11. Moreover, I am doubtful that it serves the protection of the legal interests of a child in such cases if the Court delivers a judgment on the basis of submissions presented by the parent who has custody, not even if the other parent participates as a third-party intervener. What is subject of the protection of family life under Article 8 depends essentially on individual choices and preferences. What a child considers the subject of his or her family life must not necessarily coincide with the custodial parent’s views. To argue that the second applicant’s application was successful means turning a blind eye to a child’s expressed views without valid indication of what can be considered his or her best interests. Therefore, if a child raises objections against his return to one of the parents, one cannot assume that his rights are better served if the parent to whom he does not want to return brings an application to the Court arguing that the child was not brought back earlier against his will.
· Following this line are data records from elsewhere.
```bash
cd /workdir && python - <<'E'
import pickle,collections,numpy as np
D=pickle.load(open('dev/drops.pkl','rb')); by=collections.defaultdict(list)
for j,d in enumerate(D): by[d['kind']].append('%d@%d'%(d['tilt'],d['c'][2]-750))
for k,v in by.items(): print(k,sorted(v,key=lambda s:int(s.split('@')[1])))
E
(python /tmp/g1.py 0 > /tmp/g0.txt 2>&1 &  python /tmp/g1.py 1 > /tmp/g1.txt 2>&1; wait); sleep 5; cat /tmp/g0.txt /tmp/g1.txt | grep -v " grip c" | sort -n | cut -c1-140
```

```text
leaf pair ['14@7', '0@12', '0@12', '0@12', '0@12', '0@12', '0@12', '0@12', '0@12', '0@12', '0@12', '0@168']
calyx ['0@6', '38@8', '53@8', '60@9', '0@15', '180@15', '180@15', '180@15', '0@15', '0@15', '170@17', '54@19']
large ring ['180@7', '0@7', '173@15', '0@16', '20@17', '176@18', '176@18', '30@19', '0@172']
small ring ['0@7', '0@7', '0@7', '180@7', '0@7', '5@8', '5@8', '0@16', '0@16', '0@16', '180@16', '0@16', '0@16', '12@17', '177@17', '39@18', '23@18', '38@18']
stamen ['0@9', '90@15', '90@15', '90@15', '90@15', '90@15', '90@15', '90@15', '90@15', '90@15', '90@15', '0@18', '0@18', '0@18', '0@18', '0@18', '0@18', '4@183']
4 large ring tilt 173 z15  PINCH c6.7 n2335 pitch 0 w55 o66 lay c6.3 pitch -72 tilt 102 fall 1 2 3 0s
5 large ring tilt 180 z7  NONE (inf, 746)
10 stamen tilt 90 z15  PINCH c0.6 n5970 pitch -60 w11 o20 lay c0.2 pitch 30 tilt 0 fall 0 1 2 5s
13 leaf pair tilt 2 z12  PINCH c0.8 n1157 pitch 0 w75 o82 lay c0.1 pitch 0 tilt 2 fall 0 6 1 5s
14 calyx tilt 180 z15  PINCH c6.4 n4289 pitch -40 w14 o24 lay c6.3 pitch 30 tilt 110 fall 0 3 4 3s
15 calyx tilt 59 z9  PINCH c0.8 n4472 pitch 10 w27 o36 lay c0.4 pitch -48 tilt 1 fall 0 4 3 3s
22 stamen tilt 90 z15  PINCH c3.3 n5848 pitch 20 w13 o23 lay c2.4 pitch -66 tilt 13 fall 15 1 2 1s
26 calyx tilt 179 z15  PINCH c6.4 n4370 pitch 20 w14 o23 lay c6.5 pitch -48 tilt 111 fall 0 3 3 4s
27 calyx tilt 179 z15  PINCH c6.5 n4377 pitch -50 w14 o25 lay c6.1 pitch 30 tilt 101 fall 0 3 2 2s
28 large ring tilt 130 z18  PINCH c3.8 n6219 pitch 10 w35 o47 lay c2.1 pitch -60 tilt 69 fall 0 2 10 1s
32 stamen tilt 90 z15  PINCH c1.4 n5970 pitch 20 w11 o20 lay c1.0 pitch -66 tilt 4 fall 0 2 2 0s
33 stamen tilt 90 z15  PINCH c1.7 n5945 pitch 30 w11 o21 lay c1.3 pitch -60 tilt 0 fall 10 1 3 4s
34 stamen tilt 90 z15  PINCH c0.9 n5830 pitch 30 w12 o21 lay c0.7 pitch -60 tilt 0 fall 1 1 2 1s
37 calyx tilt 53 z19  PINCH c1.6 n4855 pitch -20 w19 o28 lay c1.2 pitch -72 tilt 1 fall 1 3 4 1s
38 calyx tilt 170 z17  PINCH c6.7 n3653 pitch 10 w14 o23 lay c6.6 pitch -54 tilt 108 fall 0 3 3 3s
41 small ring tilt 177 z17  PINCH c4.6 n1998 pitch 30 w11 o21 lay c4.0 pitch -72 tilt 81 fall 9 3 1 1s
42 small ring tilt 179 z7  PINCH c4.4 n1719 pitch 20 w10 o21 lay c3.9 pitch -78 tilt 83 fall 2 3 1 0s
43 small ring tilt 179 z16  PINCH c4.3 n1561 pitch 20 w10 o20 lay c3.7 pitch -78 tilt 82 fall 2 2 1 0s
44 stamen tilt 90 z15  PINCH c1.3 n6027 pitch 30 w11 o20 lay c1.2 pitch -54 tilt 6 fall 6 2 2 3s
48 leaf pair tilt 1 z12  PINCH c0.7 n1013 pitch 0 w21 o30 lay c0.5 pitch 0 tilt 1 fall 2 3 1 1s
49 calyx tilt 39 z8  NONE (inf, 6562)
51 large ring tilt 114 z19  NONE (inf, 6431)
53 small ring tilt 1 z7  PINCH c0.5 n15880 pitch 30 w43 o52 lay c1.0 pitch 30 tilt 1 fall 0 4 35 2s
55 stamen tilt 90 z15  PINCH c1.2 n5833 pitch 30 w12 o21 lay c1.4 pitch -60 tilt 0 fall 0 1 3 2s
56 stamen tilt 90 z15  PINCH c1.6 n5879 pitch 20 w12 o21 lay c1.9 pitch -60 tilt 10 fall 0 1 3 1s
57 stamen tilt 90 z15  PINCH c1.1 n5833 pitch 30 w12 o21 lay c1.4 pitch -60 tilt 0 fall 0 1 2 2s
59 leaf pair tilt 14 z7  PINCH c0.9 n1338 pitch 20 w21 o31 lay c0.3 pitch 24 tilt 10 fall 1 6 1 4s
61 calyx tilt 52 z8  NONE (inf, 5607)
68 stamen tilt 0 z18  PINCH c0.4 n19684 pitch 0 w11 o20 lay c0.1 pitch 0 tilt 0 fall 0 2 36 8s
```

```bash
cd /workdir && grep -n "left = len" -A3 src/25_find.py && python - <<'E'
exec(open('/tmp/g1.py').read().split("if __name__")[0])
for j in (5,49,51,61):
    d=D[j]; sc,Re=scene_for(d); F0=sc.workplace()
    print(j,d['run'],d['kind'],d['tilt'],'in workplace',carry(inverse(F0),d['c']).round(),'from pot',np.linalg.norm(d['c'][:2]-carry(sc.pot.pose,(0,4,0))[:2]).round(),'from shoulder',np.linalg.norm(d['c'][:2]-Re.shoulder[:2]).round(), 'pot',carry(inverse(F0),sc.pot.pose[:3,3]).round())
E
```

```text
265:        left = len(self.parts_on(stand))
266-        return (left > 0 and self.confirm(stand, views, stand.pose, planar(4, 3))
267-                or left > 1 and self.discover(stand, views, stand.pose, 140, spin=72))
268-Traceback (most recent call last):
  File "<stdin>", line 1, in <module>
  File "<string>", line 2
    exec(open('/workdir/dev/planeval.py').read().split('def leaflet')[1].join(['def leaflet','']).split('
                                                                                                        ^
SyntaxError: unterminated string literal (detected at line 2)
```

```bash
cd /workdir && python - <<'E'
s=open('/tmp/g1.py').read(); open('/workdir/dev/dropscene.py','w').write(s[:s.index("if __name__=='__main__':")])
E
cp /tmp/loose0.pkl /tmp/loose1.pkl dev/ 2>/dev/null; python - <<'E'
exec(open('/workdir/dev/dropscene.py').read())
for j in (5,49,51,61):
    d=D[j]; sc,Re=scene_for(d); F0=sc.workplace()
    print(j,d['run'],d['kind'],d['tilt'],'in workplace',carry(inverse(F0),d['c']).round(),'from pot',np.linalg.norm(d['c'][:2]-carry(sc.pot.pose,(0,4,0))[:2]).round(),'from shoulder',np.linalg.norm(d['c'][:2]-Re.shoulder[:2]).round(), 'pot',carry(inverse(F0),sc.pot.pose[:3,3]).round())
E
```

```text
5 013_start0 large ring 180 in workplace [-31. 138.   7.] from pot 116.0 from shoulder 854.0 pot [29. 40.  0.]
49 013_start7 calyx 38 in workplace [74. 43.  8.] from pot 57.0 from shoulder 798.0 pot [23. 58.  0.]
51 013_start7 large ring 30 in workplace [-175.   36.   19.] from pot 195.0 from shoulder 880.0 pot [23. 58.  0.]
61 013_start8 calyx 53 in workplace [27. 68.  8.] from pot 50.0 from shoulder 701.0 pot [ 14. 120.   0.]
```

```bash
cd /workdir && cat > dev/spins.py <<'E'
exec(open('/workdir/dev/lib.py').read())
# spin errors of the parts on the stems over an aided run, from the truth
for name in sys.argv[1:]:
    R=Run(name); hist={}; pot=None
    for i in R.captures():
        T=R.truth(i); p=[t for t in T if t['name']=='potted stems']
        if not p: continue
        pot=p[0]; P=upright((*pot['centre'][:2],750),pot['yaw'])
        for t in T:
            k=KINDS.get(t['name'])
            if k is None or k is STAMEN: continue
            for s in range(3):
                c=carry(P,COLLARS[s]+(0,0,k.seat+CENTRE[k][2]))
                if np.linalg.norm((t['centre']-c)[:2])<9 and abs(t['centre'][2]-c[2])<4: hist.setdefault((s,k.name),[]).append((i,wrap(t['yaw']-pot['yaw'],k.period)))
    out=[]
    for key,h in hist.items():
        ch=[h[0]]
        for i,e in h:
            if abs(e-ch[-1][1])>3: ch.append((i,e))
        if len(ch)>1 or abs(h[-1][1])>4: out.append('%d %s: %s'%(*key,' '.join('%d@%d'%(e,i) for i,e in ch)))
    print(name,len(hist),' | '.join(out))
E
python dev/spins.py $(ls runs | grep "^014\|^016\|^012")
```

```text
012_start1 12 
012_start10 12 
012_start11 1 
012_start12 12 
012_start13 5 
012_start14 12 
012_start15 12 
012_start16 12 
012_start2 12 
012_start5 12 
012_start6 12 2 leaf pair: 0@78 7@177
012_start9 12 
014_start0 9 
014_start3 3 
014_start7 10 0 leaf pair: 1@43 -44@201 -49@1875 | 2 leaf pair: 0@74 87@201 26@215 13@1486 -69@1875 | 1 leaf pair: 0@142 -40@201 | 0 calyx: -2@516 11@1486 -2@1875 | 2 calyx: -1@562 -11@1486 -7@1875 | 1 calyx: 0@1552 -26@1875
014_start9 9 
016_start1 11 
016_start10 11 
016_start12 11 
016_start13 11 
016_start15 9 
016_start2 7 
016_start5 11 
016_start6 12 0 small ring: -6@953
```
12. In conclusion, and without making any general presumptions regarding the second applicant’s best interests, it is important to recognise that there are cases in which it might be in a child’s best interests not to be drawn as an applicant into a legal dispute, which is essentially one between the parents. I doubt that the concerns raised above can be satisfied by a simple rule of procedure that requires separate legal representation of the child without considering whether the application itself is in fact in the best interests of the child. The Court should carefully examine in each individual application showing signs of a potential conflict of interest whether granting a parent locus standi in an application brought in a parent’s own interest is also in the best interests of his or her child. Custodial rights are insufficient grounds in this respect.
[1] Approximately EUR 650 at the current exchange rate.
[2] See also Georges Ravarani, “Third parties. Poor Relations in Proceedings before the European Court of Huan Rights”. Commemorative Book for the retirement of Prof. D. Hauser, former President of the Polish Supreme Administrative Court.
[3] I can share here Judge Pastor’s suggestion on the advisability of hearing such parties before the ECHR, although I would not support this idea of calling them ex officio hearings as interested parties. See Pere Pastor Vilanova, “Third Parties Involved in International Litigation Proceedings. What are the Challenges for the ECHR?”, in P. Pinto de Albuquerque and K. Wojtyczek (ed.), Judicial Power in a Globalized World. Liber Amicorum Vincent De Gaetano , Springer, Cham, 2019, pp. 381-93. A Spanish version Pere Pastor, “Las terceras partes involucradas en procedimientos contenciosos internacionales. ¿Cuáles son los teros para el TEDH?”, in María Elósegui, M. Carmen Morte, Ana María Mengual y Guillermo Cano (Coords), Construyendo los derechos humanos en Estrasburgo: El Tribunal Europeo de Derechos Humanos y el Consejo de Europa. La organización internacional explicada por sus funcionarios españoles con ocasión del 60 aniversario del TEDH y 70 del COE , Tirant lo Blanc, Valencia, 2020. ISBN 978-84-13-55399-3.